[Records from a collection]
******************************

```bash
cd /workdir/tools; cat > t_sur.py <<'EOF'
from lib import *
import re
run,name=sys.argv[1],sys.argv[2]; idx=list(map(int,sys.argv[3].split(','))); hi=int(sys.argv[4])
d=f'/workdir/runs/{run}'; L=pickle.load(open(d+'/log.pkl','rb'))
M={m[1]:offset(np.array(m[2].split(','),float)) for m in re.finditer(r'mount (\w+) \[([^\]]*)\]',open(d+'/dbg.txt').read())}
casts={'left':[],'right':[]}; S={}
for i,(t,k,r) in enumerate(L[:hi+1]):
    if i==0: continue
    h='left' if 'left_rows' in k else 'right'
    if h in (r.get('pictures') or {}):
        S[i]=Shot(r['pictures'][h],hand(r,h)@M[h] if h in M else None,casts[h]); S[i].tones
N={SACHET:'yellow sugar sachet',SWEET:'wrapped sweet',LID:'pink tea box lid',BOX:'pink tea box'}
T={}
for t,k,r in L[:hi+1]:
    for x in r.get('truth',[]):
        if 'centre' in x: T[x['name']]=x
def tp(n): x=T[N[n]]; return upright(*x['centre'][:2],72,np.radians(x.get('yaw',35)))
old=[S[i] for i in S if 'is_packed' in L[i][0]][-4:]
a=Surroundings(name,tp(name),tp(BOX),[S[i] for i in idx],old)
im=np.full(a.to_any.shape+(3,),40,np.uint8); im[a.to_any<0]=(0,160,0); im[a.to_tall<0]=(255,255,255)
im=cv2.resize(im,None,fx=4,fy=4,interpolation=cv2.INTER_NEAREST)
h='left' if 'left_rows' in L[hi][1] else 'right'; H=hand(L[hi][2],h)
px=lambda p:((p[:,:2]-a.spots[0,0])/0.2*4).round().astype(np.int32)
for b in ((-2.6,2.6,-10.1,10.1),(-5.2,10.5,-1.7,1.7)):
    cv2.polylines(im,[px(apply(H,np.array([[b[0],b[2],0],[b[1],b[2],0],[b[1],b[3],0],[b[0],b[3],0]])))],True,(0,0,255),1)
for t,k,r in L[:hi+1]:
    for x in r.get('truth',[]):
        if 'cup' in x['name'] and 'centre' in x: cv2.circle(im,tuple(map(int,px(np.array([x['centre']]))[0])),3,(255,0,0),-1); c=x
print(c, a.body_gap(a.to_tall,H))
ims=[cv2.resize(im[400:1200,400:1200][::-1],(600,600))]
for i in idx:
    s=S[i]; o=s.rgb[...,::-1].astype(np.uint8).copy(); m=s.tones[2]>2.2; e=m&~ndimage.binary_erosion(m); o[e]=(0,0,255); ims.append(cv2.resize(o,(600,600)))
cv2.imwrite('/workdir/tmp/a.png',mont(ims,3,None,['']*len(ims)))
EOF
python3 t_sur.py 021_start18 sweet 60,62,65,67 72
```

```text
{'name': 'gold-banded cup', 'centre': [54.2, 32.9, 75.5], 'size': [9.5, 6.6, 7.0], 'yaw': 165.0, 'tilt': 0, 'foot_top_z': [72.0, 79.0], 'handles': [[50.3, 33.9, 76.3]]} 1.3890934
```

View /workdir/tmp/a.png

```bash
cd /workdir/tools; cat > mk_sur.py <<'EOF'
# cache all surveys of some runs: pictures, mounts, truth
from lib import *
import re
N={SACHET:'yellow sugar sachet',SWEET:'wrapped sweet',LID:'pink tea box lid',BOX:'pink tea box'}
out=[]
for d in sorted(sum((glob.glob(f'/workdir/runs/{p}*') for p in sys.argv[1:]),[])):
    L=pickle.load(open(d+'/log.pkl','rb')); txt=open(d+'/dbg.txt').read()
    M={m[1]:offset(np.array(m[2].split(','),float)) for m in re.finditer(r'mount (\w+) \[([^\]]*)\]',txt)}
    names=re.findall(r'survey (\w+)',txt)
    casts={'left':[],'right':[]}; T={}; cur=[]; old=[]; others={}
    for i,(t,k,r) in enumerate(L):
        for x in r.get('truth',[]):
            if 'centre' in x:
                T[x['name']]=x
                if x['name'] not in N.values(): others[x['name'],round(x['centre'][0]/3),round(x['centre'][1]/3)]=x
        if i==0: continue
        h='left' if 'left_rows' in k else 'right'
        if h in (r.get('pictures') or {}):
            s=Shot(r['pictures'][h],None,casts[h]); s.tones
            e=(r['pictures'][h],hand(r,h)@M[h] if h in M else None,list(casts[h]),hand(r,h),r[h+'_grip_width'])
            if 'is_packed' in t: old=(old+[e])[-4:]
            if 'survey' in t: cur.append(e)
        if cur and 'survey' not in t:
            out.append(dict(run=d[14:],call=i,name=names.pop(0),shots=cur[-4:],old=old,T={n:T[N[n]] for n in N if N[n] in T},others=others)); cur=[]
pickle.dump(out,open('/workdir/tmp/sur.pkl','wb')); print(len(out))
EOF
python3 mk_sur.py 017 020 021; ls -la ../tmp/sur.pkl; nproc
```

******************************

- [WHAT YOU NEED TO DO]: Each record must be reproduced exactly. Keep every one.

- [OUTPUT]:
```bash
cd /workdir/tools; cat > t_sur.py <<'EOF'
from lib import *
import re
run,name=sys.argv[1],sys.argv[2]; idx=list(map(int,sys.argv[3].split(','))); hi=int(sys.argv[4])
d=f'/workdir/runs/{run}'; L=pickle.load(open(d+'/log.pkl','rb'))
M={m[1]:offset(np.array(m[2].split(','),float)) for m in re.finditer(r'mount (\w+) \[([^\]]*)\]',open(d+'/dbg.txt').read())}
casts={'left':[],'right':[]}; S={}
for i,(t,k,r) in enumerate(L[:hi+1]):
    if i==0: continue
    h='left' if 'left_rows' in k else 'right'
    if h in (r.get('pictures') or {}):
        S[i]=Shot(r['pictures'][h],hand(r,h)@M[h] if h in M else None,casts[h]); S[i].tones
N={SACHET:'yellow sugar sachet',SWEET:'wrapped sweet',LID:'pink tea box lid',BOX:'pink tea box'}
T={}
for t,k,r in L[:hi+1]:
    for x in r.get('truth',[]):
        if 'centre' in x: T[x['name']]=x
def tp(n): x=T[N[n]]; return upright(*x['centre'][:2],72,np.radians(x.get('yaw',35)))
old=[S[i] for i in S if 'is_packed' in L[i][0]][-4:]
a=Surroundings(name,tp(name),tp(BOX),[S[i] for i in idx],old)
im=np.full(a.to_any.shape+(3,),40,np.uint8); im[a.to_any<0]=(0,160,0); im[a.to_tall<0]=(255,255,255)
im=cv2.resize(im,None,fx=4,fy=4,interpolation=cv2.INTER_NEAREST)
h='left' if 'left_rows' in L[hi][1] else 'right'; H=hand(L[hi][2],h)
px=lambda p:((p[:,:2]-a.spots[0,0])/0.2*4).round().astype(np.int32)
for b in ((-2.6,2.6,-10.1,10.1),(-5.2,10.5,-1.7,1.7)):
    cv2.polylines(im,[px(apply(H,np.array([[b[0],b[2],0],[b[1],b[2],0],[b[1],b[3],0],[b[0],b[3],0]])))],True,(0,0,255),1)
for t,k,r in L[:hi+1]:
    for x in r.get('truth',[]):
        if 'cup' in x['name'] and 'centre' in x: cv2.circle(im,tuple(map(int,px(np.array([x['centre']]))[0])),3,(255,0,0),-1); c=x
print(c, a.body_gap(a.to_tall,H))
ims=[cv2.resize(im[400:1200,400:1200][::-1],(600,600))]
for i in idx:
    s=S[i]; o=s.rgb[...,::-1].astype(np.uint8).copy(); m=s.tones[2]>2.2; e=m&~ndimage.binary_erosion(m); o[e]=(0,0,255); ims.append(cv2.resize(o,(600,600)))
cv2.imwrite('/workdir/tmp/a.png',mont(ims,3,None,['']*len(ims)))
EOF
python3 t_sur.py 021_start18 sweet 60,62,65,67 72
```

```text
{'name': 'gold-banded cup', 'centre': [54.2, 32.9, 75.5], 'size': [9.5, 6.6, 7.0], 'yaw': 165.0, 'tilt': 0, 'foot_top_z': [72.0, 79.0], 'handles': [[50.3, 33.9, 76.3]]} 1.3890934
```

View /workdir/tmp/a.png

```bash
cd /workdir/tools; cat > mk_sur.py <<'EOF'
# cache all surveys of some runs: pictures, mounts, truth
from lib import *
import re
N={SACHET:'yellow sugar sachet',SWEET:'wrapped sweet',LID:'pink tea box lid',BOX:'pink tea box'}
out=[]
for d in sorted(sum((glob.glob(f'/workdir/runs/{p}*') for p in sys.argv[1:]),[])):
    L=pickle.load(open(d+'/log.pkl','rb')); txt=open(d+'/dbg.txt').read()
    M={m[1]:offset(np.array(m[2].split(','),float)) for m in re.finditer(r'mount (\w+) \[([^\]]*)\]',txt)}
    names=re.findall(r'survey (\w+)',txt)
    casts={'left':[],'right':[]}; T={}; cur=[]; old=[]; others={}
    for i,(t,k,r) in enumerate(L):
        for x in r.get('truth',[]):
            if 'centre' in x:
                T[x['name']]=x
                if x['name'] not in N.values(): others[x['name'],round(x['centre'][0]/3),round(x['centre'][1]/3)]=x
        if i==0: continue
        h='left' if 'left_rows' in k else 'right'
        if h in (r.get('pictures') or {}):
            s=Shot(r['pictures'][h],None,casts[h]); s.tones
            e=(r['pictures'][h],hand(r,h)@M[h] if h in M else None,list(casts[h]),hand(r,h),r[h+'_grip_width'])
            if 'is_packed' in t: old=(old+[e])[-4:]
            if 'survey' in t: cur.append(e)
        if cur and 'survey' not in t:
            out.append(dict(run=d[14:],call=i,name=names.pop(0),shots=cur[-4:],old=old,T={n:T[N[n]] for n in N if N[n] in T},others=others)); cur=[]
pickle.dump(out,open('/workdir/tmp/sur.pkl','wb')); print(len(out))
EOF
python3 mk_sur.py 017 020 021; ls -la ../tmp/sur.pkl; nproc
```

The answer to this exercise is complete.